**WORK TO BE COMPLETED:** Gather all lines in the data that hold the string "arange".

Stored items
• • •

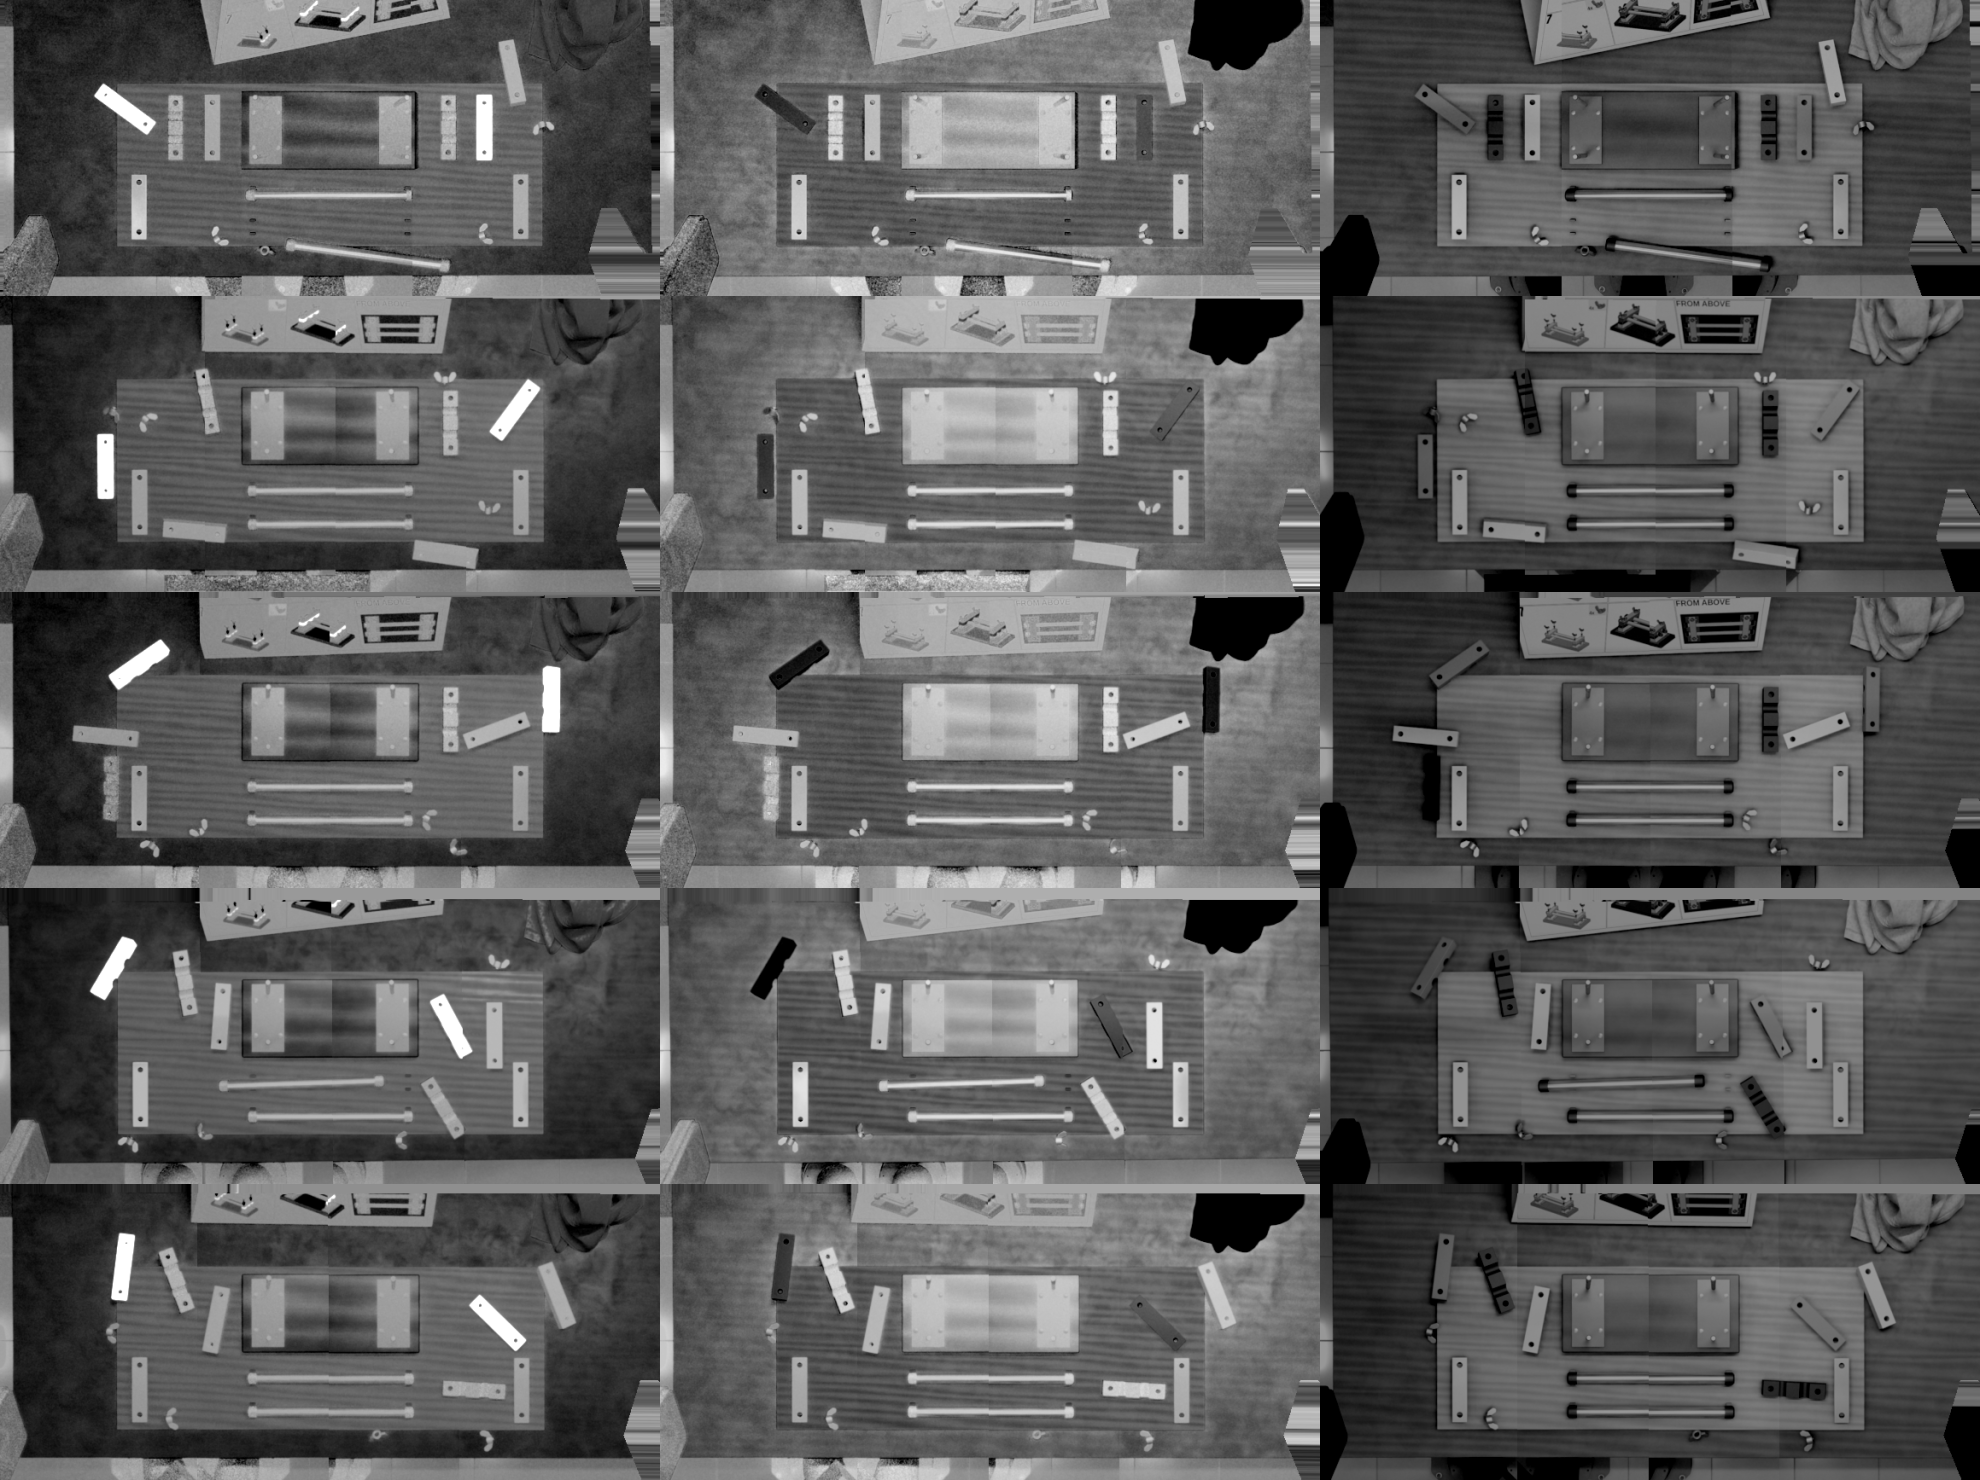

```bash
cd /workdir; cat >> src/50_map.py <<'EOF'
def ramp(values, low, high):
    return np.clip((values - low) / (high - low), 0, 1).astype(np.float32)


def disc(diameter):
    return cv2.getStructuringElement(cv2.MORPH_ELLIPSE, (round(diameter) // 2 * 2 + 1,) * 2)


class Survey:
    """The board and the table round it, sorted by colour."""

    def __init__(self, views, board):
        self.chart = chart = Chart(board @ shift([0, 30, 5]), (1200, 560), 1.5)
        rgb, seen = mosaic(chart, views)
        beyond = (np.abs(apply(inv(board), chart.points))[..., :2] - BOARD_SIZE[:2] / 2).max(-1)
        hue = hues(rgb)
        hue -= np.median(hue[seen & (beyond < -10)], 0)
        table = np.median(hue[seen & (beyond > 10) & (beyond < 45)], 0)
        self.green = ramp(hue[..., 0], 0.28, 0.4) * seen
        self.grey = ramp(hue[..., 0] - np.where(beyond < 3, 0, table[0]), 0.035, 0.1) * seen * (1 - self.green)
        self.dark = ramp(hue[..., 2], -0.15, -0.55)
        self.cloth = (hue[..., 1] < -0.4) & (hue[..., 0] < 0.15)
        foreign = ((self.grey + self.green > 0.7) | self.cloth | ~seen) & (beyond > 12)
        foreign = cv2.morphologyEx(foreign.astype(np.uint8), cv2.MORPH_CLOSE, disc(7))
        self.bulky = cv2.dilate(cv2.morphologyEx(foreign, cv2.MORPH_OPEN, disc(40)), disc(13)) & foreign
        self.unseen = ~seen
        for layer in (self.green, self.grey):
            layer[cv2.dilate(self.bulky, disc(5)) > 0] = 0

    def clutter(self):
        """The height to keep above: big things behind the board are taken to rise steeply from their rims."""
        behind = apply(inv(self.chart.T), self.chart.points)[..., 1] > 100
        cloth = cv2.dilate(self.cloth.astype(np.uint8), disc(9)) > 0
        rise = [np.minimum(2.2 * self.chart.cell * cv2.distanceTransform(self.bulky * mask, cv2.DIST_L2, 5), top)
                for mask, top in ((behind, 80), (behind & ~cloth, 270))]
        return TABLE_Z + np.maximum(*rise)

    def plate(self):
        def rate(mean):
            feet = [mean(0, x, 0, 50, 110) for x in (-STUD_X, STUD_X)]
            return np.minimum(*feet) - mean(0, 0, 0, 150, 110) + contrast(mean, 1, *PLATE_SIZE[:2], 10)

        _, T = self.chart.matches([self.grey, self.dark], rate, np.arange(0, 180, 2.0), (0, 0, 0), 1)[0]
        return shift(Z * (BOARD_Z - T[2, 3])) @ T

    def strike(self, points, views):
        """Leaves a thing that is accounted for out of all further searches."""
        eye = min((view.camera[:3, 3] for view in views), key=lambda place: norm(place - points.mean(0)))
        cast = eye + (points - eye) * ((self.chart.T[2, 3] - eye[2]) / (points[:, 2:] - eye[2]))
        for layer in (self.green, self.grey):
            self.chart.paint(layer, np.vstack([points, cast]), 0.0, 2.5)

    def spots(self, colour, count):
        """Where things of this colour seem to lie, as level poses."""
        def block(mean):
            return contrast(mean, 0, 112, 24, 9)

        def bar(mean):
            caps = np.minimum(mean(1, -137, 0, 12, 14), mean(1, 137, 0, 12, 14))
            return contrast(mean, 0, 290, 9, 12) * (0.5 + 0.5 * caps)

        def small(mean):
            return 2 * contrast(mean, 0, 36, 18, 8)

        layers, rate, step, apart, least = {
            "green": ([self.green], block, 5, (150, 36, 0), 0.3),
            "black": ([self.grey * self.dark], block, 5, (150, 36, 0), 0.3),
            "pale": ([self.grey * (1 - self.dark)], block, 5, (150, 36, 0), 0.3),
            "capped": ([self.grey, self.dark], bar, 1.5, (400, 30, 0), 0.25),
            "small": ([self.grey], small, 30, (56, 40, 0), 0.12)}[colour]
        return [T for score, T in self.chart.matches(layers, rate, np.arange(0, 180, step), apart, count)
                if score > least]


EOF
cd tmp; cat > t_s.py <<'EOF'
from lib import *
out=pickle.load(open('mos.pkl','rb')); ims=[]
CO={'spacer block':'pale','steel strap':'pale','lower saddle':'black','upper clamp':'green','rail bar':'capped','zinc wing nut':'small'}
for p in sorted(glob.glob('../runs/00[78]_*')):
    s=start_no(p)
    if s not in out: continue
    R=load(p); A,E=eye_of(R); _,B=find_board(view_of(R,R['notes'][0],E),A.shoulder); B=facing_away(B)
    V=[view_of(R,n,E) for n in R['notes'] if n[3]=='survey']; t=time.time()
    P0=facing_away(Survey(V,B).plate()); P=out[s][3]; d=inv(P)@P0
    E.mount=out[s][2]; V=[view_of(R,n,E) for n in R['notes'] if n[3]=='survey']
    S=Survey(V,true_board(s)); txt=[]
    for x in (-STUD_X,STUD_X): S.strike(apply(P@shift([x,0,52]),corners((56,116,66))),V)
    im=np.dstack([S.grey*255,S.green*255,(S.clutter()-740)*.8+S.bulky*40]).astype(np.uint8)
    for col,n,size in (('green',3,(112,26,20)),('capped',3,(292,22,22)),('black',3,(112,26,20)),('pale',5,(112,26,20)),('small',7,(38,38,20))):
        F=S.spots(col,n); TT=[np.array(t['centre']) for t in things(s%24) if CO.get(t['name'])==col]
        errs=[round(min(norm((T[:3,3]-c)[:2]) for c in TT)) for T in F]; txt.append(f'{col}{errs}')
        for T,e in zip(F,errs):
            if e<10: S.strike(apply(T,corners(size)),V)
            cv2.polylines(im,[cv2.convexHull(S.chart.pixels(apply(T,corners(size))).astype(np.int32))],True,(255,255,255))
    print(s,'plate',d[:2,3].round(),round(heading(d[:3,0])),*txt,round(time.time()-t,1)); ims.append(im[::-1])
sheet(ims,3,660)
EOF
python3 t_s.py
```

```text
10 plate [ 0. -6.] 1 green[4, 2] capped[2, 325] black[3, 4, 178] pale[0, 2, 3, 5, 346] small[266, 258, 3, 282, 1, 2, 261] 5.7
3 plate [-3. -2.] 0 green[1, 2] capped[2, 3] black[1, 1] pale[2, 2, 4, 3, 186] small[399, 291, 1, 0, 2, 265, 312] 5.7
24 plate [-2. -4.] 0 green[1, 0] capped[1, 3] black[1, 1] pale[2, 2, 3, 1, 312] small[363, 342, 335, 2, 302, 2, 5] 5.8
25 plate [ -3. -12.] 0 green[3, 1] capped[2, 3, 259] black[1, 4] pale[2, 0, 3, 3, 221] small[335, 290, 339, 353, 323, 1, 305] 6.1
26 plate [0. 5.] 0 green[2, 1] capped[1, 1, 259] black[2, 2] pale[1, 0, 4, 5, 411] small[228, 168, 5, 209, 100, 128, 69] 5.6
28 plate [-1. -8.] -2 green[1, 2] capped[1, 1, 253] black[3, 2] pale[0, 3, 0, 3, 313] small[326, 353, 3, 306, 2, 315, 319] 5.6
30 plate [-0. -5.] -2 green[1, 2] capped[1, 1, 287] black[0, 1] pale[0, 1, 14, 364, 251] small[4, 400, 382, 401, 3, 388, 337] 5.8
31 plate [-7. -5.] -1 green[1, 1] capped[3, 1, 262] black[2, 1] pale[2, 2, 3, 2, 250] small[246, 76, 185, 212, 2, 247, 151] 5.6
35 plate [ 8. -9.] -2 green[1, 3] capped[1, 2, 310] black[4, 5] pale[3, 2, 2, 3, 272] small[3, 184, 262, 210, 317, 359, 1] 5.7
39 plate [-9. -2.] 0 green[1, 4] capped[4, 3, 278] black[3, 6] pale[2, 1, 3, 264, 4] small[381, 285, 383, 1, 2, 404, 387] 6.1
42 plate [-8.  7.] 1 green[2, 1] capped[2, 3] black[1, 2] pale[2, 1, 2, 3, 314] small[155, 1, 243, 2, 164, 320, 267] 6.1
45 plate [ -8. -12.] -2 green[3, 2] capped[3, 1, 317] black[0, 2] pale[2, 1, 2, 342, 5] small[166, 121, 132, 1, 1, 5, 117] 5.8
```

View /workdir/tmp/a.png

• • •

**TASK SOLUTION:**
        _, T = self.chart.matches([self.grey, self.dark], rate, np.arange(0, 180, 2.0), (0, 0, 0), 1)[0]
        return [T for score, T in self.chart.matches(layers, rate, np.arange(0, 180, step), apart, count)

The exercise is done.